Baianese – Incrocio pericoloso all’uscita del casello autostradale di Baiano: il territorio chiede due nuove rotatorie

Nel Baianese, la proposta di realizzare almeno una rotonda sul raccordo autostradale di Baiano è tornata con forza tra le priorità percepite dagli abitanti — ed elettori — del comprensorio. Da anni l’incrocio appena fuori dal casello è considerato uno dei punti più delicati della viabilità locale: un nodo complesso, teatro di numerosi incidenti, anche gravi, che hanno consolidato l’idea di una criticità strutturale della rete viaria. Una situazione che, nel tempo, ha alimentato la sensazione di un territorio in attesa di risposte concrete da parte degli enti sovracomunali, mentre — esaurita la bagarre elettorale — poco o nulla sembra muoversi, fatta eccezione per i soliti e ristretti e interscambiabili “cerchi magici” della politica.

Il traffico lungo la Variante di Mugnano del Cardinale, cresciuto in modo significativo negli ultimi anni, ha reso la gestione dell’incrocio ancora più complessa. Le due arterie — la Variante e il raccordo che collega il casello alla Nazionale — si intersecano in un modo che, per chi proviene da Baiano (ma non solo), può creare una zona di visibilità ridotta. Non è raro che gli automobilisti siano costretti ad avanzare oltre la linea di arresto per verificare l’arrivo di altri veicoli: un gesto istintivo, comprensibile, ma potenzialmente critico se un’auto sopraggiungesse a velocità sostenuta.

Sul fronte della segnaletica orizzontale, diversi cittadini hanno segnalato nel tempo alcune presunte anomalie nella sua collocazione. Senza entrare nel merito tecnico — che spetta agli organi competenti — potrebbe essere utile valutare un adeguamento, anche provvisorio, in attesa di interventi più strutturali. Un semplice riposizionamento contribuirebbe a migliorare la percezione del rischio e la sicurezza complessiva dell’incrocio.

Ma un intervento strutturale sarebbe un’occasione importante per dimostrare, in modo visibile, tangibile e duraturo l’impegno delle istituzioni locali verso l’intera comunità. Un intervento che non parlerebbe a singoli gruppi, ma all’intero territorio, mostrando una volontà di programmazione e cura che va oltre le contingenze politiche.

Dopo la rotonda di Mugnano del Cardinale, all’inizio della Circumvallazione, e quella — particolarmente strategica — realizzata dal sindaco di Baiano, Enrico Montanaro, oggi anche titolare di una delega provinciale di rilievo, il territorio potrebbe beneficiare di un ulteriore passo avanti.
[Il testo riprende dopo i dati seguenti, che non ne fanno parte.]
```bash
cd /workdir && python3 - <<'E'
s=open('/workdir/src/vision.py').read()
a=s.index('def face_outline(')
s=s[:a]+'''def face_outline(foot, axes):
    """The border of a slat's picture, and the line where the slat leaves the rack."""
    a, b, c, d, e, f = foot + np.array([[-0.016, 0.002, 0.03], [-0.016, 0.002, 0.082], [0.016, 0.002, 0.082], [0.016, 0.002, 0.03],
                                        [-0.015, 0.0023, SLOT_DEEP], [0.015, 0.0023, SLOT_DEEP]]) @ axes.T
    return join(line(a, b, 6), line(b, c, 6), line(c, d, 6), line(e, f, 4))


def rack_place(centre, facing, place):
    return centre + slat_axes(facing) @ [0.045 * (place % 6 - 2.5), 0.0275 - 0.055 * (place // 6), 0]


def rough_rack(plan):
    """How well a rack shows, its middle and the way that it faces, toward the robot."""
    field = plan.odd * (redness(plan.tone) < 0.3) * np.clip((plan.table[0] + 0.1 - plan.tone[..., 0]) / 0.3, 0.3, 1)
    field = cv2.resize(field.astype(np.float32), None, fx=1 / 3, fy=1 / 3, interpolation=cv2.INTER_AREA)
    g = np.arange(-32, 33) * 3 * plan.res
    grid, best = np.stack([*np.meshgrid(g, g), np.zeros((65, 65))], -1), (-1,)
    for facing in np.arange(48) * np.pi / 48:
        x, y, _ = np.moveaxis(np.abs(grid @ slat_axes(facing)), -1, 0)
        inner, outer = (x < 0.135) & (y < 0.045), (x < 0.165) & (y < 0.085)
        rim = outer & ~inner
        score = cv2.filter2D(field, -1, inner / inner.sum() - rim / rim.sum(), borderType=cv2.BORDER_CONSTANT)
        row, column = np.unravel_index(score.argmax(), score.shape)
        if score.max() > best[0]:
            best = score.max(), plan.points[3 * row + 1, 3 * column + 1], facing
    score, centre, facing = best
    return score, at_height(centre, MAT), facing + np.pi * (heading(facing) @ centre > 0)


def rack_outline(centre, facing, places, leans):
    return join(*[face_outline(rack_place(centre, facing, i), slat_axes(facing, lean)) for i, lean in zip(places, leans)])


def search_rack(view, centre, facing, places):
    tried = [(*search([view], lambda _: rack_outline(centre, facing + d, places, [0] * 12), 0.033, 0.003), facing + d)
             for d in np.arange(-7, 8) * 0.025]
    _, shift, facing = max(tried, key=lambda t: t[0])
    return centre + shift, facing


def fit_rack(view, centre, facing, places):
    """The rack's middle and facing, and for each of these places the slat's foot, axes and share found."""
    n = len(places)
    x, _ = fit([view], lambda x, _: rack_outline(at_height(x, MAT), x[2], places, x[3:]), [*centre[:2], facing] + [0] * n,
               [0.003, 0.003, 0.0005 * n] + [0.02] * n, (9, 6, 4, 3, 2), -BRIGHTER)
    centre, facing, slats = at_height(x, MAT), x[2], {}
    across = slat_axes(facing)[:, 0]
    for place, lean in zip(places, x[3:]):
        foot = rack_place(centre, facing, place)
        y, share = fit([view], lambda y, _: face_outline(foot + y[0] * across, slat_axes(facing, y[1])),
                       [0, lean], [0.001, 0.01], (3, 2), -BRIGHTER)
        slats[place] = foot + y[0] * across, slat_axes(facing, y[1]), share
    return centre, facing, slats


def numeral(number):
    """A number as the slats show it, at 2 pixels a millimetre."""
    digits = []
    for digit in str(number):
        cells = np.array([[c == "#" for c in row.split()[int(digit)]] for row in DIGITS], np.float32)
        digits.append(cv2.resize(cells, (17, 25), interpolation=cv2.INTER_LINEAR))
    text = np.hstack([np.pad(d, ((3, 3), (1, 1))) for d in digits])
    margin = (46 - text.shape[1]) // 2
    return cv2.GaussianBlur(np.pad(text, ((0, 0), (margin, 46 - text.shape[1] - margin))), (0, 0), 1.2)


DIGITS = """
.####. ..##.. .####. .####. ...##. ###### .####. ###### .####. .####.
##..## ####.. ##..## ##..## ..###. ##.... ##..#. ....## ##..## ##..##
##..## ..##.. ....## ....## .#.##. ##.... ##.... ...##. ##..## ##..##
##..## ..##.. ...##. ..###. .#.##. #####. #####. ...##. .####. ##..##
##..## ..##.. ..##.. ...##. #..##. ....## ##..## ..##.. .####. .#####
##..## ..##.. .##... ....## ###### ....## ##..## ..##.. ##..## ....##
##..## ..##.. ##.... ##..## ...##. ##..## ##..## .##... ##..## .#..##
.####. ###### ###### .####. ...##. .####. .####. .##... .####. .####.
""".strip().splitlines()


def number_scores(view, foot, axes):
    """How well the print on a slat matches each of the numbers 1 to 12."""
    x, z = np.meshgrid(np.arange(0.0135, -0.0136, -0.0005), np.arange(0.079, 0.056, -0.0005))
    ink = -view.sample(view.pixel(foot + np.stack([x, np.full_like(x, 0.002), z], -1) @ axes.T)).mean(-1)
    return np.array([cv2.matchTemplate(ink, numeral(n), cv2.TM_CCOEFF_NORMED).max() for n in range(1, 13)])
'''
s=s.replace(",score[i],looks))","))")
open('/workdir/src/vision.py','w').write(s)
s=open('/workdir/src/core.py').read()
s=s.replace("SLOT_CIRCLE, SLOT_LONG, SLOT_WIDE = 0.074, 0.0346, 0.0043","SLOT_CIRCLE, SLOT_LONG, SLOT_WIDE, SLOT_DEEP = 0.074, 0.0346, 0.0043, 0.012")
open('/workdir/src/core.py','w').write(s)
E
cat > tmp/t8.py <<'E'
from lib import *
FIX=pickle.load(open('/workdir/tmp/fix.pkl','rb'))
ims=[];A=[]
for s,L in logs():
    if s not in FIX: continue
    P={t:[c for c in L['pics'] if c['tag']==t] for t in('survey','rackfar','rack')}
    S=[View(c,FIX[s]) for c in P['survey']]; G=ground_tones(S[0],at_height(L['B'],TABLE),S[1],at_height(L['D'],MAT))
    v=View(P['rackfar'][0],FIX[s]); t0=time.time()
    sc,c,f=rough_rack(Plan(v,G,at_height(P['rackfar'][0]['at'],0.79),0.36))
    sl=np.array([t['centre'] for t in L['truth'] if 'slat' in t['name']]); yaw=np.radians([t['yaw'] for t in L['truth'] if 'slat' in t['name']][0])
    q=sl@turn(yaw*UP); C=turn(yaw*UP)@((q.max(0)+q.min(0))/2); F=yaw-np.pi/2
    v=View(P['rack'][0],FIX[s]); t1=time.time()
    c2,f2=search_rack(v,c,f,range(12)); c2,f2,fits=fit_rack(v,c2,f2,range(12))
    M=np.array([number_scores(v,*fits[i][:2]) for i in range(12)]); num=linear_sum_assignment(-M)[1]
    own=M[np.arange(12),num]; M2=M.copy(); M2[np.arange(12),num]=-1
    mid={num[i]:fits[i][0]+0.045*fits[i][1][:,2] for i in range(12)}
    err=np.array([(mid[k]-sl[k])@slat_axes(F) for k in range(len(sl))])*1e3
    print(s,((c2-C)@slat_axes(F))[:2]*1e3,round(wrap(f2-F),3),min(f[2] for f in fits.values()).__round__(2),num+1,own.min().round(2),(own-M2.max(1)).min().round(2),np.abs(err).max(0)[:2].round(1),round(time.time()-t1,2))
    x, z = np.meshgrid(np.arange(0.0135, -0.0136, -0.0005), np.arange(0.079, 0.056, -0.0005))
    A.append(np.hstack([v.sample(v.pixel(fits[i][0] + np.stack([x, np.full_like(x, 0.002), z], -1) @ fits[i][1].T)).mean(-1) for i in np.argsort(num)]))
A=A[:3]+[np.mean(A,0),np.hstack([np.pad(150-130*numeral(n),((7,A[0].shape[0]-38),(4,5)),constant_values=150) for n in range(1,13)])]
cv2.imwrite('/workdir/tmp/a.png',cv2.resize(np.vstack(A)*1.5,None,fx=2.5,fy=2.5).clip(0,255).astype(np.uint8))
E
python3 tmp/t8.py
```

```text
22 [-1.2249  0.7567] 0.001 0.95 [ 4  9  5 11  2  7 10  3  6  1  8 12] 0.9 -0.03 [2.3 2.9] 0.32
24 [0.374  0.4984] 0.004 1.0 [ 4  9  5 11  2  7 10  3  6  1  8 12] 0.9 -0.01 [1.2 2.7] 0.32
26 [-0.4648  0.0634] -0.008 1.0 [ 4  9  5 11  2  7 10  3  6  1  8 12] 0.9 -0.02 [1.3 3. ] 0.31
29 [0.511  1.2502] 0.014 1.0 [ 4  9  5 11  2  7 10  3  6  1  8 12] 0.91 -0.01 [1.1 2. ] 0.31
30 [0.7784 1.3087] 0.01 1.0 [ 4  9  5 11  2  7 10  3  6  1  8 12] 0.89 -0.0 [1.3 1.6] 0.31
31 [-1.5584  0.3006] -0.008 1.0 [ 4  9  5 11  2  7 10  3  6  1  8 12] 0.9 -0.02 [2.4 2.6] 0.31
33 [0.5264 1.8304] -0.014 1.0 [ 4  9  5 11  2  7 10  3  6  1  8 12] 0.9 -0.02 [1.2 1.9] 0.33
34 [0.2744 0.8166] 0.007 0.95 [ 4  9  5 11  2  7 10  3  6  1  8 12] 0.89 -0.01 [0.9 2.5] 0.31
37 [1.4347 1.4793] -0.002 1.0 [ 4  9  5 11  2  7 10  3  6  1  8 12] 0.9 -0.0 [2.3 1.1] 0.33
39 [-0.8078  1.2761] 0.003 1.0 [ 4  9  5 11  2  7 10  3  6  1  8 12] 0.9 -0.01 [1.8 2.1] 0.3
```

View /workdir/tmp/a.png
Due nuove rotatorie: una in corrispondenza dell’incrocio del raccordo autostradale e un’altra, adeguatamente progettata, lungo la Nazionale tra l’uscita dell’autostrada e viale Michelangelo. Sarebbero il completamento logico di un piano viario che, negli ultimi anni, ha già dimostrato come interventi mirati possano migliorare sensibilmente la sicurezza e la fluidità del traffico.

Il Baianese, comprensorio significativo e potenziale polo di riferimento per l’Irpinia — se considerato nella sua unità sarebbe il terzo centro dopo Avellino e Ariano Irpino — meriterebbe infrastrutture all’altezza della sua crescita e della consistenza del suo bacino elettorale. Oggi può contare su rappresentanti autorevoli in Provincia, in Regione e negli organismi di partito: una condizione favorevole che potrebbe trasformare una richiesta storica in un segnale concreto di attenzione verso il territorio.
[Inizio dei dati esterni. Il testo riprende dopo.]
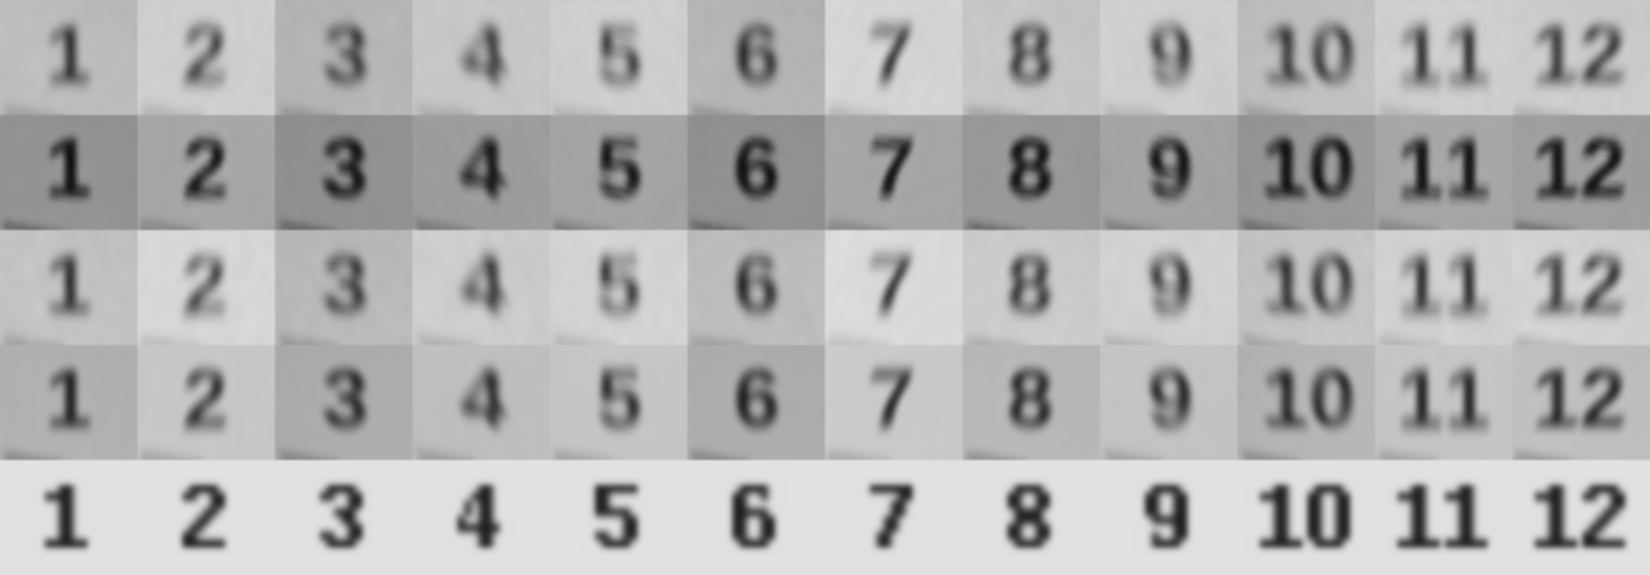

La sicurezza stradale non è solo una questione tecnica, ma un valore civico. E quell’incrocio, divenuto nel tempo simbolo di criticità e attese, potrebbe finalmente trovare una soluzione definitiva: una rotatoria che chiuda una pagina lunga decenni e apra una nuova fase di serenità per automobilisti e residenti, e un’altra che renda più fluido il traffico sulla Nazionale.